To understand the connection between data, context and insights, it can help to think about your organization data as a pyramid: raw data forms the beds base, formatted information provides more context, and at the top, sits the insights that will help influence business decisions.
Data alone is simply noise.
At the end of the pyramid you have all your raw data — reams and reams of unprocessed, computer-friendly facts residing in databases and spreadsheets. It’s a potential goldmine, sure, but every mine contains a lot more dross than ore.
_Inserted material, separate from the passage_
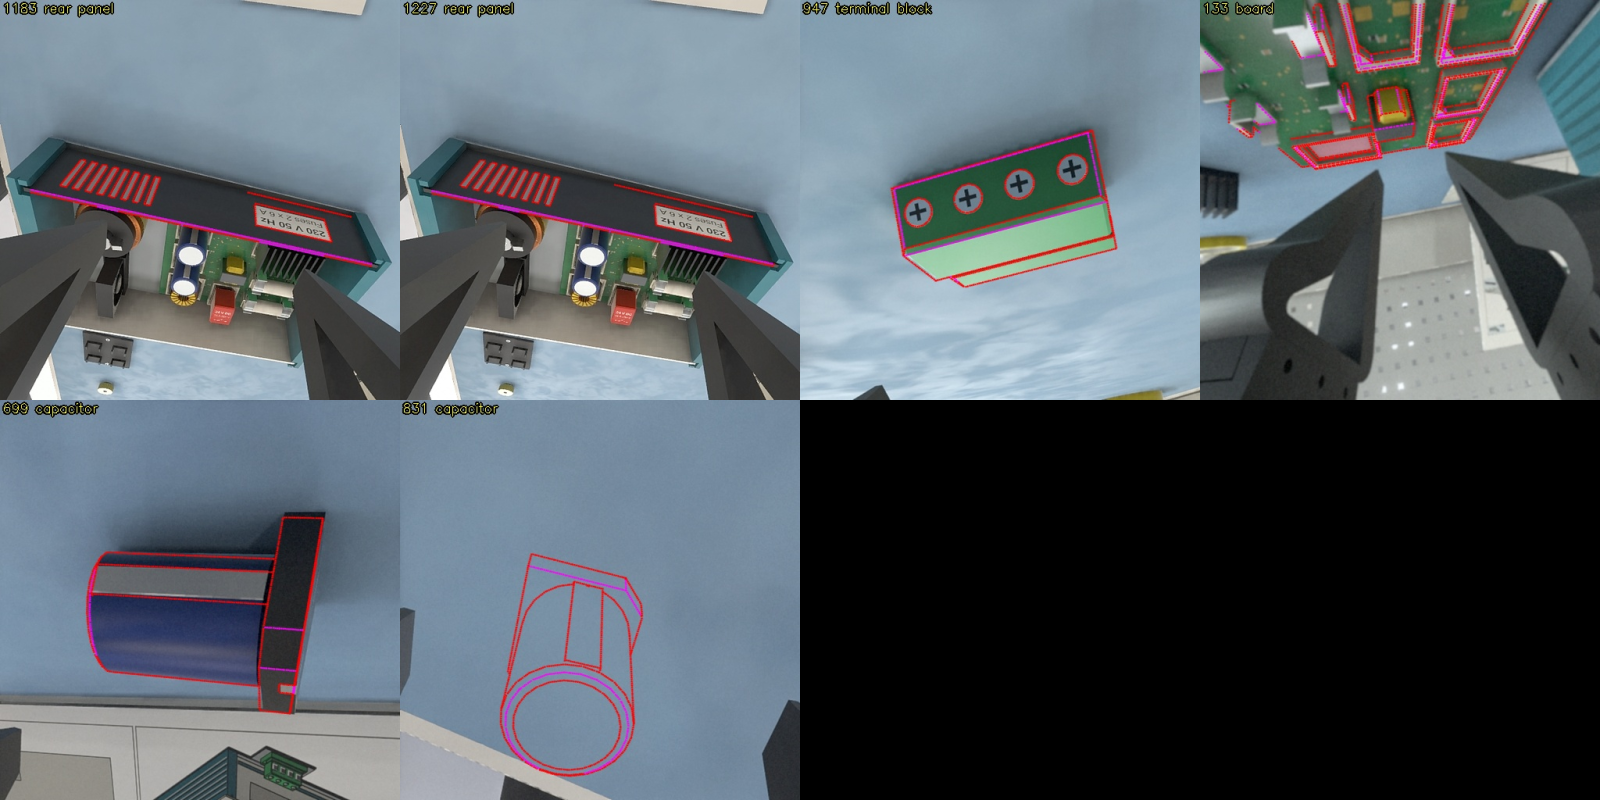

In a period when it requires just two days to generate as much data as humankind amassed from the dawn of civilization to 2003, many enterprises are at risk of suffocating underneath the weight of their very own data and lack the employees with the advanced data analysis skills to mine it.
“Data is now ever more central to business decision making, and is extending to people who have little or no training in data use and interpretation,” says business consultant Barry Devlin.
Data today arrives in several formats that’s then stored across multiple complex systems or spread out across different departments. This is exactly why three-in-four firms say they wish to be data-driven, but fewer than 30 percent are in reality successful at it.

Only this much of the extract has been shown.